Каменный куб прячется за колоннадой сталагнатов. Потускневшее золото и трещины по мрамору. Осторожность, нежность даже, с которой Ырхыз касается, проводит кончиками пальцев, повторяя линии барельефов, изучая, запоминая. Потом, осмелев, кладет ладони, наклоняется, прислушиваясь к чему-то, скрытому внутри. И повинуясь этому, неслышному Элье, зову становится на колени.

Она хотела подойти, просто подойти ближе, увидеть, что же такого в этом камне есть, но Вайхе не позволил.

- Погоди. Его время.

Пусть так.

- Это место упокоения Ылаша, великого воина, - пояснил Вайхе шепотом. В полумраке зала стеклышки окуляров его казались серыми, и верно, видно ему было плохо, оттого и вертел он головой, подслеповато щурился, но снять - не снимал. - Саркофаг хранит его прах. И не только его.

Вот он - мертвый Ылаш, а вот - живой Ырхыз. Семя и его плод, а между ними - непрерывная цепочка гробов. Люди выбрали путь, где вехами служат саркофаги и кладбища. Пусть. Это их дорога. Это дорога Ырхыза. Теперь ясно, куда она ведет, и, каким бы ни был тегин, он её достоин.

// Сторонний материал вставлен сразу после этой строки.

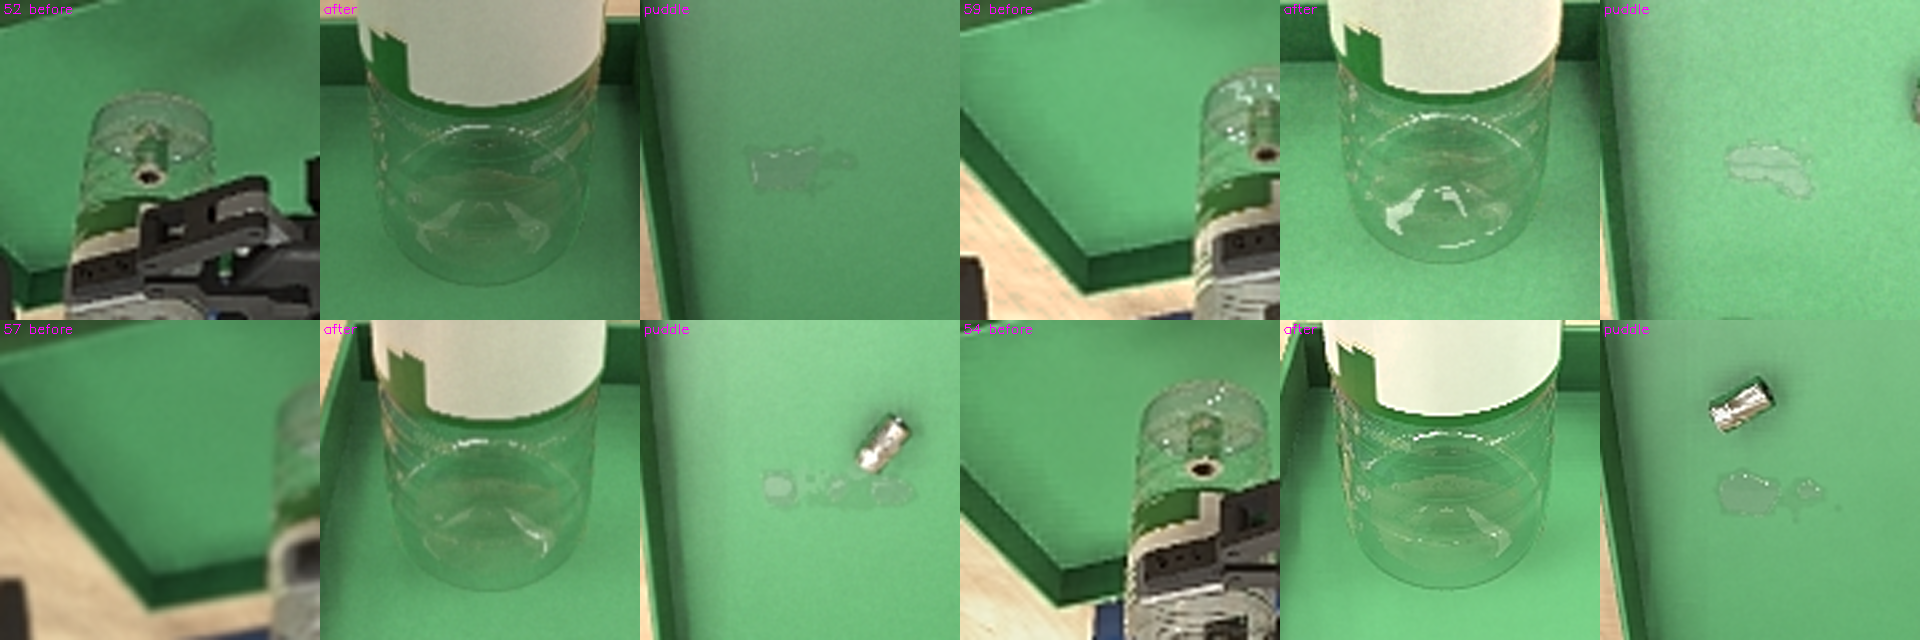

- Мы не поклоняемся мертвецам, - также шепотом ответила Элья, стряхивая назойливых подземных пчел. Те не отставали, садились, ползали по коже и даже тянули прозрачные, липкие нити.

Убраться бы отсюда поскорее… Или напротив, остаться в тишине и покое этого места.

- И мы не поклоняемся. Мертвецам. Ылаш - это Вечный Всадник, знак, символ. Воплощение Наирата. И само место - символ. Почти как Понорок Понорков. Здесь исток могущества наире, отсюда берет начало сила каганата.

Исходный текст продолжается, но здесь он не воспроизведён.